Since 1999, several high-ranking officials who once sounded as confident as Wike were eventually forced out, not because the president woke up one morning feeling generous, but because public outrage and political heat made their continued stay untenable. Diezani Alison-Madueke did not leave as Minister of Petroleum Resources in 2015 simply because President Goodluck Jonathan suddenly lost faith in her; she became politically radioactive. The same public pressure that dogged her tenure helped make her retention impossible under a new administration. Babachir Lawal, once Secretary to the Government of the Federation, was removed under President Muhammadu Buhari after sustained public outcry and damning investigative reports over the grass-cutting scandal. Buhari appointed him; Nigerians pressured Buhari to sack him, and he did.
Abdulrasheed Maina did not lose his grip on power because Buhari alone willed it so. His removal followed relentless media exposure, civil society agitation, and national embarrassment that made silence impossible. Even Ibrahim Magu, acting Chairman of the EFCC and once perceived as untouchable because of presidential backing, was eventually suspended and disgraced amid mounting pressure from within the system and outside it. These men were not sacked by critics in a literal sense, but critics created the conditions that made their continued stay politically costly. Wike knows this history. He simply chooses to ignore it.
His argument that power is everything, that politics is raw interest stripped of sentiment, is not new. Nigerian politics has always been transactional. But it has never been as one-dimensional as Wike suggests. Power that ignores legitimacy eventually weakens. Strength that mocks public sentiment often overreaches. And numbers, votes, local governments, party structures, do not remain loyal forever, especially when deployed as instruments of punishment rather than persuasion.
The Obio/Akpor rhetoric is particularly troubling. Threatening to “punish” perceived enemies with votes reduces democracy to a weapon, not a choice. It turns citizens into foot soldiers and ballots into cudgels. That mindset may win short-term battles, but it corrodes the political space and deepens divisions, especially in a state already at war with itself.
More importantly, Wike’s boast rings hollow when viewed against the current Rivers State crisis. If power alone guarantees control, why has Rivers remained politically unstable since he left office? Why the repeated impeachment attempts, presidential interventions, and even a state of emergency? These are not signs of mastery; they are symptoms of unresolved conflict and over-centralized influence. A truly secure political legacy does not require perpetual crisis management.

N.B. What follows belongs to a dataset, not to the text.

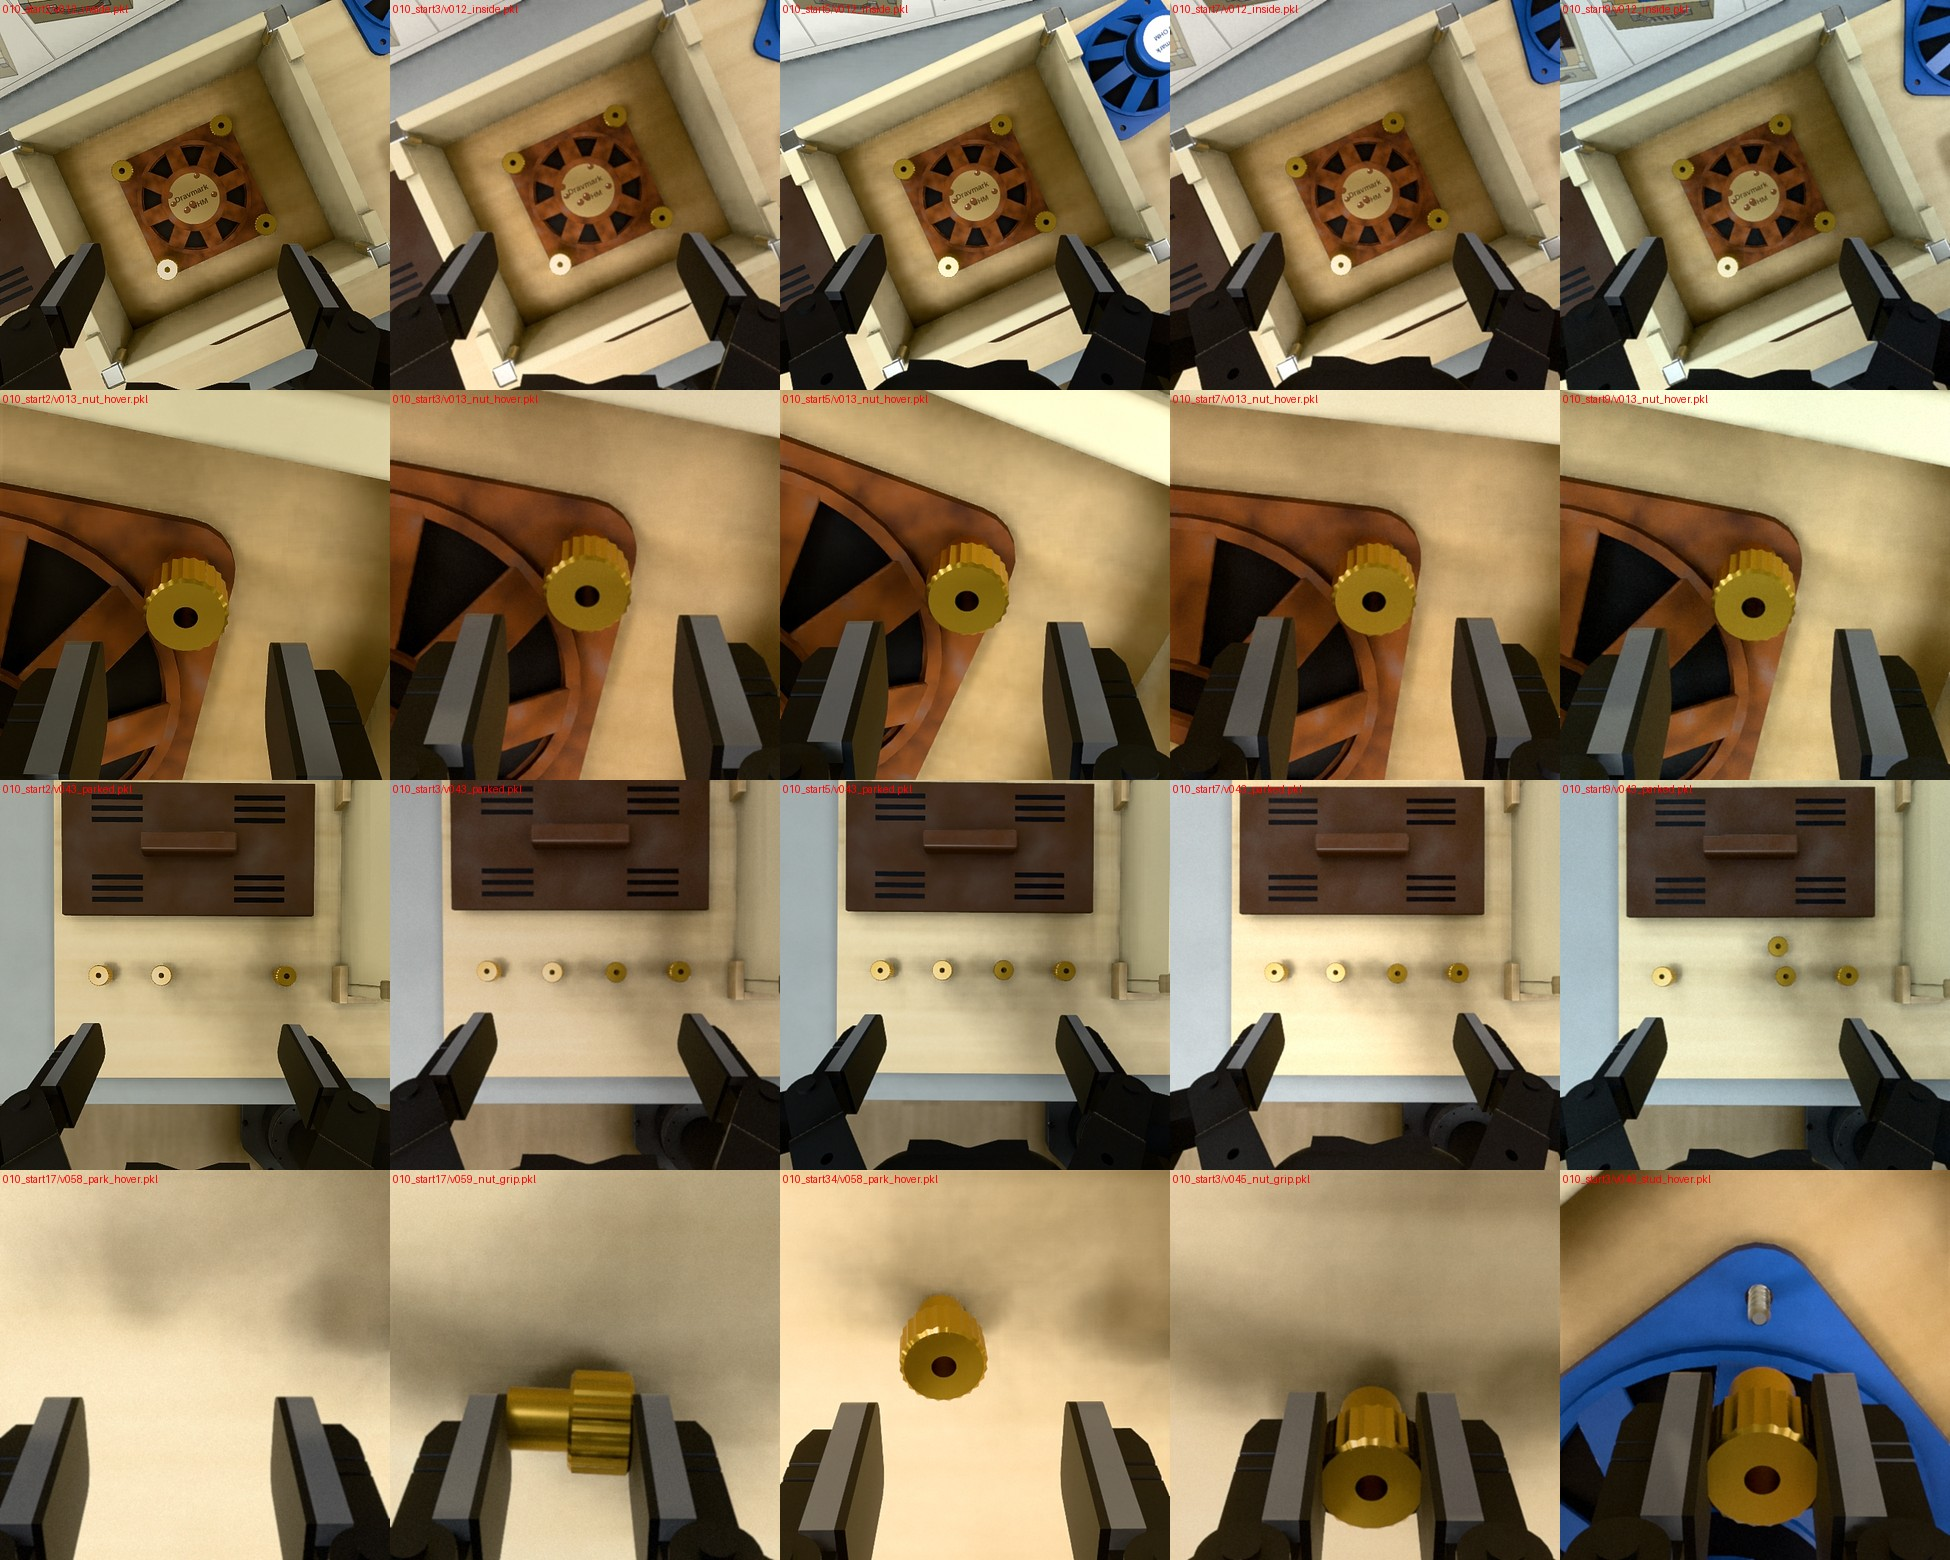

The claim that only Tinubu can sack him also underestimates Tinubu himself. Presidents do not operate in a vacuum. They calculate costs. When an appointee becomes more of a liability than an asset, even the most loyal presidents adjust. Tinubu is a seasoned political survivor, not a sentimental godfather. If Wike ever becomes a net political burden, nationally or internationally, no amount of Obio/Akpor votes will save him.
History’s lesson is simple: critics matter. Public opinion matters. Pressure works, slowly but surely. The dog that insists it hears only the hunter’s voice often forgets that the forest has its own dangers. Wike may feel secure today, buoyed by cheers, numbers, and presidential proximity. Others before him felt the same. Many of them learned too late that power in Nigeria is not absolute, not permanent, and certainly not deaf to pressure. Threatening critics is easy. Outsmarting history is not.